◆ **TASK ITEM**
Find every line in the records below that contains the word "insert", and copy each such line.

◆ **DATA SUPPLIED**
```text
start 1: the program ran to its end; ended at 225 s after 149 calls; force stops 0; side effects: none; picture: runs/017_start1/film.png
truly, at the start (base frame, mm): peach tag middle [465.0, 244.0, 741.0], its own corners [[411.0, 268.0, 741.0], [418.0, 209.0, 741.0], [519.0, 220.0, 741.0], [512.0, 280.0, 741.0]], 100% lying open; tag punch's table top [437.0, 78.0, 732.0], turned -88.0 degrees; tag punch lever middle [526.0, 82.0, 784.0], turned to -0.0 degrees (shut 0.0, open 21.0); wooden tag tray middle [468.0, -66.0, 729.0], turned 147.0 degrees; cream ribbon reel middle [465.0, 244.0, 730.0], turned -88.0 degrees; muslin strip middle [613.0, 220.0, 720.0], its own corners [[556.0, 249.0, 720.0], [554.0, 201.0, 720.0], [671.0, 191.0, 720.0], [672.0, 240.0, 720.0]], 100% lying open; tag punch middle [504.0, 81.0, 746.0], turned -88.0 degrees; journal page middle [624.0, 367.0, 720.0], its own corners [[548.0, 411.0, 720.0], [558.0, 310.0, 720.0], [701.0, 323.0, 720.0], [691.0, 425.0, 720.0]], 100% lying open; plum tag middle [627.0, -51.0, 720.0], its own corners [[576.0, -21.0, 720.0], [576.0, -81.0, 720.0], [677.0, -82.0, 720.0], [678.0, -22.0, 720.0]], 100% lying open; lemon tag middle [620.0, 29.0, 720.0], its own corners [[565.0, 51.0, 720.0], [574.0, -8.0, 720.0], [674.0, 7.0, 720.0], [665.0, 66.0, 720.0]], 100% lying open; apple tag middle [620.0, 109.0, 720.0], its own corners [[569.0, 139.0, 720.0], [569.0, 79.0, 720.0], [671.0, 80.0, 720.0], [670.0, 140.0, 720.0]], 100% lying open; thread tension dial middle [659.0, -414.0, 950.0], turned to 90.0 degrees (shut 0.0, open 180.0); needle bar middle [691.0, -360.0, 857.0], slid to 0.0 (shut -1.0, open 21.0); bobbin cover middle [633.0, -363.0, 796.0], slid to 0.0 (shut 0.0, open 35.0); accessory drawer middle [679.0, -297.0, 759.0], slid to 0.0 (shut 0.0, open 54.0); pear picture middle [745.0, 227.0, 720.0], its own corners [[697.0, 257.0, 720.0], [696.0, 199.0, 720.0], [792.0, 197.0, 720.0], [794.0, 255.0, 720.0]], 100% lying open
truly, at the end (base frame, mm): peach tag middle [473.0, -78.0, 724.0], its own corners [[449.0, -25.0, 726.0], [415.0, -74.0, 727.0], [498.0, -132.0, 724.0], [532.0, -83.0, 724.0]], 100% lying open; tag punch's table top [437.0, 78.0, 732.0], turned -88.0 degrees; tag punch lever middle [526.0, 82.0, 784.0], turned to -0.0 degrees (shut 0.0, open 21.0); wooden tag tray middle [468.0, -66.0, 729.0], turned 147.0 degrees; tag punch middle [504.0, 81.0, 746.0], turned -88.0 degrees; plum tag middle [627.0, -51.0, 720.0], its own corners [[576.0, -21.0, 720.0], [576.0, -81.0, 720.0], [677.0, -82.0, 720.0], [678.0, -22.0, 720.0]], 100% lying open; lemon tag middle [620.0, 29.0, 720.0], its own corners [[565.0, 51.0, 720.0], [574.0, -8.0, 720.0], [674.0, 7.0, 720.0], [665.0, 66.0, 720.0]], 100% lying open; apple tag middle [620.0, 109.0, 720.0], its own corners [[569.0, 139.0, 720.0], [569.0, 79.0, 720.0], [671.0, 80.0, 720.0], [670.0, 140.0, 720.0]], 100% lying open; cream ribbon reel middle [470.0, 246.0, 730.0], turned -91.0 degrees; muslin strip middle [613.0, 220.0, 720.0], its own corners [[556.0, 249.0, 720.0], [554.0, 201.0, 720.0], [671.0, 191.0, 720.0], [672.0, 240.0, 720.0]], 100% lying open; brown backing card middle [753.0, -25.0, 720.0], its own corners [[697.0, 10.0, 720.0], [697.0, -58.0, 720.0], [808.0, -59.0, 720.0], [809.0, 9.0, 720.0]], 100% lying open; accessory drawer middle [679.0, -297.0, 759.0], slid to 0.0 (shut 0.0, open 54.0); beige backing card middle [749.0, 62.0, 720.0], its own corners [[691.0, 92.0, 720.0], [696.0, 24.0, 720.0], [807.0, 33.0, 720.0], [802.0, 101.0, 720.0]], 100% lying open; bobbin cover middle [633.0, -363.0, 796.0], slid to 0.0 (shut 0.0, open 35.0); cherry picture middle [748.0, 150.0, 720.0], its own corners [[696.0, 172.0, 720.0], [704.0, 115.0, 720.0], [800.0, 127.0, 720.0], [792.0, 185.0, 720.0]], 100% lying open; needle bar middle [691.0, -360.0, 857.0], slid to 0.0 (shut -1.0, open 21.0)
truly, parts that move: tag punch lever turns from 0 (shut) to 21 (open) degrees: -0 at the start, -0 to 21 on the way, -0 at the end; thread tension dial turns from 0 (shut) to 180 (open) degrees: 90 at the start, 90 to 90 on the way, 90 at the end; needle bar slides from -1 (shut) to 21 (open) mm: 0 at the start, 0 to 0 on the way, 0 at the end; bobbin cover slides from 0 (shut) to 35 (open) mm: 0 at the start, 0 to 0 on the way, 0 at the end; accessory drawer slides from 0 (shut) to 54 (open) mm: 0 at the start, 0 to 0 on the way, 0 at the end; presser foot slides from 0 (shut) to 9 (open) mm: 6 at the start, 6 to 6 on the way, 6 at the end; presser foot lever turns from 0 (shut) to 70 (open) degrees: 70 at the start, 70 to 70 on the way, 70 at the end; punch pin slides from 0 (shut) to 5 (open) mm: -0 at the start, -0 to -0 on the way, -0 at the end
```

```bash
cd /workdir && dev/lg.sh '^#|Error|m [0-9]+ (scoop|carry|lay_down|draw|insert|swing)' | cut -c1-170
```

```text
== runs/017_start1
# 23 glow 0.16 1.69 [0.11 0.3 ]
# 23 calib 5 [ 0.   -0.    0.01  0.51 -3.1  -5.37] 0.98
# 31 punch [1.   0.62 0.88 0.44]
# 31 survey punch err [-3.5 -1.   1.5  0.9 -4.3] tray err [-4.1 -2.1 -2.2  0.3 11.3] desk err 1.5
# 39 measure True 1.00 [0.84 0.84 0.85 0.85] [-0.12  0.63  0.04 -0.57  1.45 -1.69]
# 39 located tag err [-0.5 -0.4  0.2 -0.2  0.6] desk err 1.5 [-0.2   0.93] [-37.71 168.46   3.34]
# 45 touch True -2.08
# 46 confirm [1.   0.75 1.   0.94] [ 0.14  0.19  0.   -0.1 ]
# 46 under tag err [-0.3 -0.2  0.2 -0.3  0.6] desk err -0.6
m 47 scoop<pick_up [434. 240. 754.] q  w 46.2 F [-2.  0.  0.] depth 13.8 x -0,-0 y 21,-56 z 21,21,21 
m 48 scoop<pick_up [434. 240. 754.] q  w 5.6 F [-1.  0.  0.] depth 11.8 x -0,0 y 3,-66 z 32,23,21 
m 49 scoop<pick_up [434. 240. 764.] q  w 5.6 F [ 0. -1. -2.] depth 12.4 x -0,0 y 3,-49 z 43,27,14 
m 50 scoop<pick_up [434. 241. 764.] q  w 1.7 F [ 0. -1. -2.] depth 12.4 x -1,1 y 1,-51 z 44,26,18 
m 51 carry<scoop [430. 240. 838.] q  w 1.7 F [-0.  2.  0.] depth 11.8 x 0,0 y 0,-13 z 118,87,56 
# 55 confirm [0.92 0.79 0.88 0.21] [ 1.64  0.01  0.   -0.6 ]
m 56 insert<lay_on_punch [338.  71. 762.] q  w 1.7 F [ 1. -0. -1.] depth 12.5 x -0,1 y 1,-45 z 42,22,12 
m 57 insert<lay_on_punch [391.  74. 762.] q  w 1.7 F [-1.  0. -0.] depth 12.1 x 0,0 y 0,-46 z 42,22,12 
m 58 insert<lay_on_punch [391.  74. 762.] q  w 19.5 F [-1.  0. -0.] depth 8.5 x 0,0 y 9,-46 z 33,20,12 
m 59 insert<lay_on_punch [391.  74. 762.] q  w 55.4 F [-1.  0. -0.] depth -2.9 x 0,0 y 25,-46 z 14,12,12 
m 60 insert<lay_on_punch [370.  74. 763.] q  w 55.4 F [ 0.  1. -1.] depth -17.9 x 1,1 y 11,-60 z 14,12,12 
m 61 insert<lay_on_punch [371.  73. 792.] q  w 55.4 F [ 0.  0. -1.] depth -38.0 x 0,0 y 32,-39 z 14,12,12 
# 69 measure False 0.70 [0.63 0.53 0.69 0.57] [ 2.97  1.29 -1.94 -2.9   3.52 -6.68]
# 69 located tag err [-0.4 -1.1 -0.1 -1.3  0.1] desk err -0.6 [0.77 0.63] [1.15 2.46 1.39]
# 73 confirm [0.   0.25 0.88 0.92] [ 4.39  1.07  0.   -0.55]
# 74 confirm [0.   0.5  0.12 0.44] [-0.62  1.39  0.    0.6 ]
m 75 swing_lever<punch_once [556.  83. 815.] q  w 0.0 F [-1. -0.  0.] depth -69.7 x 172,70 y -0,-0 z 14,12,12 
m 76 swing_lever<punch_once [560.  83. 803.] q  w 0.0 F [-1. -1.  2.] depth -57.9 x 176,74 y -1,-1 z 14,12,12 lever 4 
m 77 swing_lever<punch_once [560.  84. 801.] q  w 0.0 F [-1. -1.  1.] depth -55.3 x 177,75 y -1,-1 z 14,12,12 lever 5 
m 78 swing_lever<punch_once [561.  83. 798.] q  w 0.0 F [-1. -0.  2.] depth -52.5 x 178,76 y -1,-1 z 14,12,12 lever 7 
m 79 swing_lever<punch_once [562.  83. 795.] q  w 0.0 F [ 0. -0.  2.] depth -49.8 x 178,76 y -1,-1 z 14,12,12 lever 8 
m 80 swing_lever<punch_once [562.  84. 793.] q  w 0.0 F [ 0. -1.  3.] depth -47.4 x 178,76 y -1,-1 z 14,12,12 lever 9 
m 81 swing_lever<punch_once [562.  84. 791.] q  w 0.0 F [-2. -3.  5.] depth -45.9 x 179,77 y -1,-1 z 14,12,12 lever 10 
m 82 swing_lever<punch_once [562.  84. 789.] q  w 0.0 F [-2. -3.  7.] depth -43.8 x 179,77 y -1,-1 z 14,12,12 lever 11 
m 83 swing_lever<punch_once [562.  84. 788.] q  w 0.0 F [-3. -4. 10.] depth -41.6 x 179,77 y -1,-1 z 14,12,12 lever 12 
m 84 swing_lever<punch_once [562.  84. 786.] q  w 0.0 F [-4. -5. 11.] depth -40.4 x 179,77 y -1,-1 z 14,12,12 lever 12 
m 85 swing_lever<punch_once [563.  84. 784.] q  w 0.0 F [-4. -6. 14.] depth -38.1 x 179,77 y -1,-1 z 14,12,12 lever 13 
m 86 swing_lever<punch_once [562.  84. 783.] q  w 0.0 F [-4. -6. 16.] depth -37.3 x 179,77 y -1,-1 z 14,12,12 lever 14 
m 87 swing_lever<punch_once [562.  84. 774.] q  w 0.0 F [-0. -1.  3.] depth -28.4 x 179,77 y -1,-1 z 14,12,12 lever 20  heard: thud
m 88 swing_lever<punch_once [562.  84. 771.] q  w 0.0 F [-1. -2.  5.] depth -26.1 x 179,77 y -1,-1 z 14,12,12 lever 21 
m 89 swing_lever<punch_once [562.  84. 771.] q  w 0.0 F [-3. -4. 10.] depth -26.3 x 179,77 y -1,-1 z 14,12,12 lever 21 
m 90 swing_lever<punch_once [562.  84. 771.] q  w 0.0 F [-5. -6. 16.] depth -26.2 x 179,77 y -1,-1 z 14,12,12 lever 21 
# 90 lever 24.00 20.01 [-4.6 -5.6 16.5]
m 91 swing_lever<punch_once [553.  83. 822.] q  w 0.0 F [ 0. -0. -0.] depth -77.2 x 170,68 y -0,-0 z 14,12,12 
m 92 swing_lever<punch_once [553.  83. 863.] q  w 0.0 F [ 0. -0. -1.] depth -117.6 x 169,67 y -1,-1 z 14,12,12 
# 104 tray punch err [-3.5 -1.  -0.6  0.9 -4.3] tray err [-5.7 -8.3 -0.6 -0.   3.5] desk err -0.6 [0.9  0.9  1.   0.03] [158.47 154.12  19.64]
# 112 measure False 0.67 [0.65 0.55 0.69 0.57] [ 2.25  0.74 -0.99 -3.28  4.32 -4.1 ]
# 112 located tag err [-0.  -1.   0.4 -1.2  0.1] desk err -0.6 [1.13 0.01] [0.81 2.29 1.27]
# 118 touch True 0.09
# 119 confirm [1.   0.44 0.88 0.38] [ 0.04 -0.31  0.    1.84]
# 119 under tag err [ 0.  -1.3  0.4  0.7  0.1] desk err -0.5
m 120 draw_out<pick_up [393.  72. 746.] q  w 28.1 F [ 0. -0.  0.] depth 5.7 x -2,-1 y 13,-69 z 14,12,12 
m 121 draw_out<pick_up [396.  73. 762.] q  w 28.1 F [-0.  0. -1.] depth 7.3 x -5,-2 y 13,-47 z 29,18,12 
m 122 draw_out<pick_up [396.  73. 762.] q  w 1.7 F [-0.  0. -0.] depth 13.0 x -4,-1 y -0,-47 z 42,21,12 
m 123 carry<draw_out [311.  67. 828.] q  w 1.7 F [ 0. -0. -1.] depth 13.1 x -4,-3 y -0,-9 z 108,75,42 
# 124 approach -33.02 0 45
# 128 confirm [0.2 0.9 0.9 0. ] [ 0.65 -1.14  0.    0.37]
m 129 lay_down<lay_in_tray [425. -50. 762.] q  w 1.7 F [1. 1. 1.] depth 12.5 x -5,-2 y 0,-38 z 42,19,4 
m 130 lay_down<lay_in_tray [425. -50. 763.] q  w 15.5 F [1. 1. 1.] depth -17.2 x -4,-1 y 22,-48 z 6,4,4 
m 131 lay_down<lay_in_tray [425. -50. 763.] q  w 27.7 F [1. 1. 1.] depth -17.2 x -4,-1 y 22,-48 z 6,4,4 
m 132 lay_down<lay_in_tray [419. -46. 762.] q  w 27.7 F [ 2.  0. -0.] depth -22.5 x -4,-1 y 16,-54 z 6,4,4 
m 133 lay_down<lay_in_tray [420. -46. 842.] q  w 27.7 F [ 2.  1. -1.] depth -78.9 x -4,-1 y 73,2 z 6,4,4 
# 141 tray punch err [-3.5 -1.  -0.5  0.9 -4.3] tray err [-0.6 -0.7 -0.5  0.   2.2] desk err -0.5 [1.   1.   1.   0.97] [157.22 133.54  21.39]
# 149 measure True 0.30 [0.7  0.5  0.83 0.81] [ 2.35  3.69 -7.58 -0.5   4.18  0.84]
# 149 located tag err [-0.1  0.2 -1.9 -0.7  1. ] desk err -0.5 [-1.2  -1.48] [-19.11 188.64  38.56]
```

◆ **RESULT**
cd /workdir && dev/lg.sh '^#|Error|m [0-9]+ (scoop|carry|lay_down|draw|insert|swing)' | cut -c1-170
m 56 insert<lay_on_punch [338.  71. 762.] q  w 1.7 F [ 1. -0. -1.] depth 12.5 x -0,1 y 1,-45 z 42,22,12 
m 57 insert<lay_on_punch [391.  74. 762.] q  w 1.7 F [-1.  0. -0.] depth 12.1 x 0,0 y 0,-46 z 42,22,12 
m 58 insert<lay_on_punch [391.  74. 762.] q  w 19.5 F [-1.  0. -0.] depth 8.5 x 0,0 y 9,-46 z 33,20,12 
m 59 insert<lay_on_punch [391.  74. 762.] q  w 55.4 F [-1.  0. -0.] depth -2.9 x 0,0 y 25,-46 z 14,12,12 
m 60 insert<lay_on_punch [370.  74. 763.] q  w 55.4 F [ 0.  1. -1.] depth -17.9 x 1,1 y 11,-60 z 14,12,12 
m 61 insert<lay_on_punch [371.  73. 792.] q  w 55.4 F [ 0.  0. -1.] depth -38.0 x 0,0 y 32,-39 z 14,12,12 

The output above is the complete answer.